象に曰く、嘉(よ)く遯(のが)る、貞(ただ)しければ吉(きつ)なりとは、志(こころざし)を正しくするをもってなり。
上九(じょうきゅう)。肥(ゆた)かに遯(のが)る。利(よ)ろしからざるなし。
象に曰く、肥(ゆた)かに遯(のが)る、利(よ)ろしからざるなしとは、疑うところなければなり。
乾下震上 雷天大壮(らいてんたいそう)
大壯、利貞。
彖曰、大壯、大者壯也。剛以動、故壯。大壯利貞大者正也。正大而天地之情可見矣
象曰、雷在天上、大壯。君子以非禮弗履
大壮(たいそう)は、貞(ただ)しきに利(よ)ろし。
彖(たん)に曰く、大壮(たいそう)は、大(だい)なる者壮(さか)んなるなり。剛(ごう)にしてもって動く、故に壮(さか)んなり。大壮(たいそう)は貞しきに利(よ)ろしとは、大(だい)なる者正しきなり。正大(せいだい)にして天地の情(じょう)見るべし。
象に曰く、雷(たい)の天上にあるは大壮(たいそう)なり。君子もって礼(れい)にあらざれば履(ふ)まず。
初九、壯于趾征凶有孚。
象曰、壯于趾、其孚也
九二、貞吉。
象曰、九二貞吉、以中也
九三、小人用壯。君子用罔貞。羝羊觸藩。羸其角。
象曰、小人用壯、君子罔也
九四、貞吉、悔亡。藩決不羸。壯于大輿之輹。
象曰、藩決不羸、尚往也
六五、喪羊于易。无悔。
象曰、喪羊于易、位不當也
上六、羝羊觸藩。不能退、不能遂。无攸利、艱則吉。
象曰、不能退、不能遂、不詳也。艱則吉、咎不長也
初九(しょきゅう)。趾(あし)に壮(さか)んなり。征(ゆ)けば凶。孚あり。
象に曰く、趾(あし)に壮(さか)んなりとは、その孚(まこと)窮(きわ)まるなり。
九二(きゅうじ)。貞(ただ)しければ吉(きつ)なり。
象に曰く、九二(きゅうじ)の貞(ただ)しければ吉(きつ)なるは、中をもってなり。
九三(きゅうさん)。小人は壮(そう)を用い、君子は罔(もう)を用う。貞(てい)なれども(厂/萬(あやう)し。羝羊(ていよう)藩(まがき)に触れてその角を羸(くるし)ましむ。
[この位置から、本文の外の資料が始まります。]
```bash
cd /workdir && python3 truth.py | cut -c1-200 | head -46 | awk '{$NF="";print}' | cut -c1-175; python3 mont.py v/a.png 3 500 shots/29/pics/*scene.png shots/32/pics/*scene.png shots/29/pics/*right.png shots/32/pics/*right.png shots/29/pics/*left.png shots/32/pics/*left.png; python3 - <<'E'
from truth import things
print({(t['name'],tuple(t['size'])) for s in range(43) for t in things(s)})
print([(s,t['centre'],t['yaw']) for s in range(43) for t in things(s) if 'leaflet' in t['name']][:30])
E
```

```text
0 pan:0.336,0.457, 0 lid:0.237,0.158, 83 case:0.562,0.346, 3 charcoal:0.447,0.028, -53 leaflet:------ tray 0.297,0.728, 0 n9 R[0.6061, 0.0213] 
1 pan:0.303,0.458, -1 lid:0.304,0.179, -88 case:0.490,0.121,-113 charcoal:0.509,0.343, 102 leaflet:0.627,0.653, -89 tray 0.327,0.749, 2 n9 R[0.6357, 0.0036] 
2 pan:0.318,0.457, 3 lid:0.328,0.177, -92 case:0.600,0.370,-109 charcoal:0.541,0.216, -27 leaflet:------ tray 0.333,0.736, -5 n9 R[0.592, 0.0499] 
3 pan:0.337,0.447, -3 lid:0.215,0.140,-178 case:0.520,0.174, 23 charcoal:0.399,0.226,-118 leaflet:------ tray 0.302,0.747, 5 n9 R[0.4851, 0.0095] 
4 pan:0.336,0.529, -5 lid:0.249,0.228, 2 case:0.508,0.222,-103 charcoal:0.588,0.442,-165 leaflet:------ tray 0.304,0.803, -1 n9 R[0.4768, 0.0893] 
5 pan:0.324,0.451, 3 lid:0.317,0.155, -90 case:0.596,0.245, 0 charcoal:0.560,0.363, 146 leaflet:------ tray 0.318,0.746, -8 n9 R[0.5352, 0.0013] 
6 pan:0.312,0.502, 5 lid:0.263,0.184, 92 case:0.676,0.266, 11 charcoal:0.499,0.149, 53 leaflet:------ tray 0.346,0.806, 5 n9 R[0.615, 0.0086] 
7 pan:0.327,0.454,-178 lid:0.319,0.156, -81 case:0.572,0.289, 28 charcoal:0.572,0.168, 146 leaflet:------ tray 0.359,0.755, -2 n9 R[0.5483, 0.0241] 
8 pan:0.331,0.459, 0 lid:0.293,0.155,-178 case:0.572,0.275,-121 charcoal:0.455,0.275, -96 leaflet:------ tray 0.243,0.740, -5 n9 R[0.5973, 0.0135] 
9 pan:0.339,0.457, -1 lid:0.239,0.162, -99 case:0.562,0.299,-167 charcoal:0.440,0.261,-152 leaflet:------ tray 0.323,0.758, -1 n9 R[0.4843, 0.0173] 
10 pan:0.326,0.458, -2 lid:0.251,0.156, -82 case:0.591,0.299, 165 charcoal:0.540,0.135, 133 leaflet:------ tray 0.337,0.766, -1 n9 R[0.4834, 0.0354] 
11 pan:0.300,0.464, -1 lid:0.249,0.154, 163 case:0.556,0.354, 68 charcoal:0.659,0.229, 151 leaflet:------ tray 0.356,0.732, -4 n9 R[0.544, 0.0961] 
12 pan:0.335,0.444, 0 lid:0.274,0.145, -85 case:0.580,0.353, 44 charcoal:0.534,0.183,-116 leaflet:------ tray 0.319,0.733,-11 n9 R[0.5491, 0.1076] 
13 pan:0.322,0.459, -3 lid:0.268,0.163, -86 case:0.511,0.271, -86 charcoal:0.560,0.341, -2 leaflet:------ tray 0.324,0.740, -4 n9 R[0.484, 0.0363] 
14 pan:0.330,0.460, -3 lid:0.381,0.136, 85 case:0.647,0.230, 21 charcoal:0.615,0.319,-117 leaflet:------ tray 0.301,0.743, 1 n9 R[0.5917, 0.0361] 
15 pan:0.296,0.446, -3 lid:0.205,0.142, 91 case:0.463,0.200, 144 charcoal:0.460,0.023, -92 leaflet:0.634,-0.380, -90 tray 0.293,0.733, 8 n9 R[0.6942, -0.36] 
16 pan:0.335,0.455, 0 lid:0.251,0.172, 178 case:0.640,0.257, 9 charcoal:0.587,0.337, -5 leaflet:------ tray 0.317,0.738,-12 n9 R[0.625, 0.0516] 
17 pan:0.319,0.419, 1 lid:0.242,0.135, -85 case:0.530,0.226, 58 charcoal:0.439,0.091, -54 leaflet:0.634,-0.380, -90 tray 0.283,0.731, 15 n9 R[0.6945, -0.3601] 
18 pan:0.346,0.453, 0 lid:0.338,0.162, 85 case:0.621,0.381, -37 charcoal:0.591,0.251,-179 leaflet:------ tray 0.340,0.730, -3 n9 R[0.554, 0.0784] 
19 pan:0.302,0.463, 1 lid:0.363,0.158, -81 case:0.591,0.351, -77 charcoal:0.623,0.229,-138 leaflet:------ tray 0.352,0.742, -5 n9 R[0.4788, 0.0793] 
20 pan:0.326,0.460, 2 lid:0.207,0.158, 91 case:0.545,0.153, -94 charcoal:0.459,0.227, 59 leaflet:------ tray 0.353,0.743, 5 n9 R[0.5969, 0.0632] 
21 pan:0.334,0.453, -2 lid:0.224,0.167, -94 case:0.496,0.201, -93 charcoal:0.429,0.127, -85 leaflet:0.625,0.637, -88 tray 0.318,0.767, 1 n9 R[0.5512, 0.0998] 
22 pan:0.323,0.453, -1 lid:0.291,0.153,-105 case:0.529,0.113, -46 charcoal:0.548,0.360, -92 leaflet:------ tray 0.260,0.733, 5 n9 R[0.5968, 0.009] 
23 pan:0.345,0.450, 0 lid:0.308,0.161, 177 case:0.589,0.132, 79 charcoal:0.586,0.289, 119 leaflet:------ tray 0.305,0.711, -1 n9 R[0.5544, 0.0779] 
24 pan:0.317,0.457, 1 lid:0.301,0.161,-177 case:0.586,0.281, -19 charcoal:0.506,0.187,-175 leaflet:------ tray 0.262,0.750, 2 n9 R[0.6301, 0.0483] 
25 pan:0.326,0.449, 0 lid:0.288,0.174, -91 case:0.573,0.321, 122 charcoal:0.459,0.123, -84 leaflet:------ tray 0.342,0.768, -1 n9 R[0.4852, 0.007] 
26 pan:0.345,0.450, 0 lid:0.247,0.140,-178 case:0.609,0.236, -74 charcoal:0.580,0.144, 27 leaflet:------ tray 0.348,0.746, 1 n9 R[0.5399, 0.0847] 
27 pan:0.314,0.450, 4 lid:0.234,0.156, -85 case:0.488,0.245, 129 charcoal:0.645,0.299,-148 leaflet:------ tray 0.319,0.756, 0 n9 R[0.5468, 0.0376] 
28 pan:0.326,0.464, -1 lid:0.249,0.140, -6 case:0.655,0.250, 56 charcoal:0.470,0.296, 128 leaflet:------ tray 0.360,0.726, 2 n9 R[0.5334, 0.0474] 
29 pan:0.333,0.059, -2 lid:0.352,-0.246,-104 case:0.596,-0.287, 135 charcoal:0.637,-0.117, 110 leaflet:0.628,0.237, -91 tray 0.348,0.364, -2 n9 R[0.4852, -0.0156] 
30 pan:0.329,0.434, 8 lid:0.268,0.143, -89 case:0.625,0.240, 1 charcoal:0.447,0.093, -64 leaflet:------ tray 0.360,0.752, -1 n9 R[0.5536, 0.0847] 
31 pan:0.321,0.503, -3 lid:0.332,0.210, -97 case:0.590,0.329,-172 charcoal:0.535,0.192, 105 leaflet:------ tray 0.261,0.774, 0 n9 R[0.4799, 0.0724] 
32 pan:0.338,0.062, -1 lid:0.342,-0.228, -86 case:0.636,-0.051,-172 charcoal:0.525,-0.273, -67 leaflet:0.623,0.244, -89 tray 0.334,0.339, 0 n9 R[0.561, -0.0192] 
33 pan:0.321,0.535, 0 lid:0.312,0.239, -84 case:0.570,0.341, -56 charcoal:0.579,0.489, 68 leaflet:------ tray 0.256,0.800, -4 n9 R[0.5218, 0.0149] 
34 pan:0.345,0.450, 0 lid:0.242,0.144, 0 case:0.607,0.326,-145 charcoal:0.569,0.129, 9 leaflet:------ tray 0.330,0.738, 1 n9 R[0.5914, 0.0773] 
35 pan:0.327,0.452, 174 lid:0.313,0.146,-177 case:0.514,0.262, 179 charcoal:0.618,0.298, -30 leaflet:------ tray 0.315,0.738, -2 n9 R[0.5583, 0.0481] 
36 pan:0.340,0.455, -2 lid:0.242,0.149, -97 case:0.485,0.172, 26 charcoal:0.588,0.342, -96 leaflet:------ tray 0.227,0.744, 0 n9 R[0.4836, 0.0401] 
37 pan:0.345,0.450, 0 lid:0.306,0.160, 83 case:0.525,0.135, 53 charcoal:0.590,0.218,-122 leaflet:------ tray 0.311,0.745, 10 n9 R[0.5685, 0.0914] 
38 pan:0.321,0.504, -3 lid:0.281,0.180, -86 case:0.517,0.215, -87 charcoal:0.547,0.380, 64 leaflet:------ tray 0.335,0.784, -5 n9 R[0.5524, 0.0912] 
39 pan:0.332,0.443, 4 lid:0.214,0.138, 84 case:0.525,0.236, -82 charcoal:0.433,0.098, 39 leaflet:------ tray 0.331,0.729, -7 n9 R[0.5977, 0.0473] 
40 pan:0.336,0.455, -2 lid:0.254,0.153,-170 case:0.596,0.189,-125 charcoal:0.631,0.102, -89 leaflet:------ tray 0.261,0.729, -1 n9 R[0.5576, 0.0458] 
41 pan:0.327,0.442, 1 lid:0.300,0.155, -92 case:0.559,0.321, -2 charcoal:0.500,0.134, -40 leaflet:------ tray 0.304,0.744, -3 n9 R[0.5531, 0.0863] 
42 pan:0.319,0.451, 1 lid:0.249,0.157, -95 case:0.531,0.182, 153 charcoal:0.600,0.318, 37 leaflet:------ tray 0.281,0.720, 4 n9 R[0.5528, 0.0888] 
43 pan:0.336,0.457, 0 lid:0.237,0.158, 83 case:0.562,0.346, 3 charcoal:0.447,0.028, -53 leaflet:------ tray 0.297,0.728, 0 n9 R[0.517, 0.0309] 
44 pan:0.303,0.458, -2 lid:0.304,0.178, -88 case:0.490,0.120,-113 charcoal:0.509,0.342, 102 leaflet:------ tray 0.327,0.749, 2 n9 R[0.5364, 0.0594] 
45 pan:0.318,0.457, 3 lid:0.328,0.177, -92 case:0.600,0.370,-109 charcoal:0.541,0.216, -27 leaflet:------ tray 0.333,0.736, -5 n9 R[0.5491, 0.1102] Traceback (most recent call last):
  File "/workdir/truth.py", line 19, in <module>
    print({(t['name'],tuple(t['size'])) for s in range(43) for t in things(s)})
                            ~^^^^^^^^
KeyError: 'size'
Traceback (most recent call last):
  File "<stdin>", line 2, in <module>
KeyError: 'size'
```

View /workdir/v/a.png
象に曰く、小人は壮(そう)を用うれど、君子は罔(な)きなり。
九四(きゅうし)。貞(ただ)しければ吉(きつ)にして悔(くい)亡ぶ。藩(はん)決(ひら)けて羸(くるし)まず。大輿(だいよ)の輹(とこしばり)に壮(さか)んなり。
象に曰く、藩(はん)決(ひら)けて羸(くるし)まずとは、往くを尚(たっと)ぶなり。
六五(りくご)。羊を易(えき)に喪(うしな)う。悔いなし。
象に曰く、羊を易(えき)に喪(うしな)う。悔いなしとは、位(くらい)当たらざればなり。
上六(じょうりく)。羝羊(ていよう)藩(まがき)に触れ、退くこと能(あた)わず、遂(すす)むことも能(あた)わず。利(よ)ろしきところなし。艱 (くるし)しめば吉(きつ)なり。
象に曰く、羝羊(ていよう)藩(まがき)に触れ、退くこと能(あた)わず、遂(すす)むことも能(あた)わずとは、詳(つまびら)からなざるなり。艱(くるし)しめば吉(きつ)なりとは、咎長(なが)からざるなり。
坤下離上 火地晋(かちしん)
晉、康侯用錫馬蕃庶。晝日三接。
彖曰、晉、進也明出地上、順而麗乎大明、柔進而上行、是以康侯用錫馬蕃庶晝日三接也
象曰、明出地上、晉。君子以自昭明徳
晋(しん)は康侯(こうこう)もって馬を錫(たま)わること蕃庶(はんしょ)にして、昼日(ちゅうじつ)に三たび接(せっ)せらる。
彖(たん)に曰く、晋(しん)は、進(しん)なり。明(めい)地上に出で、順(じゅん)にして大明に麗(つ)き、柔(じゅう)進みて上行(じょうこう) す。ここをもって康侯(こうこう)馬を錫(たま)わること蕃庶(はんしょ)にして、昼日(ちゅうじつ)に三たび接(せっ)せらるるなり。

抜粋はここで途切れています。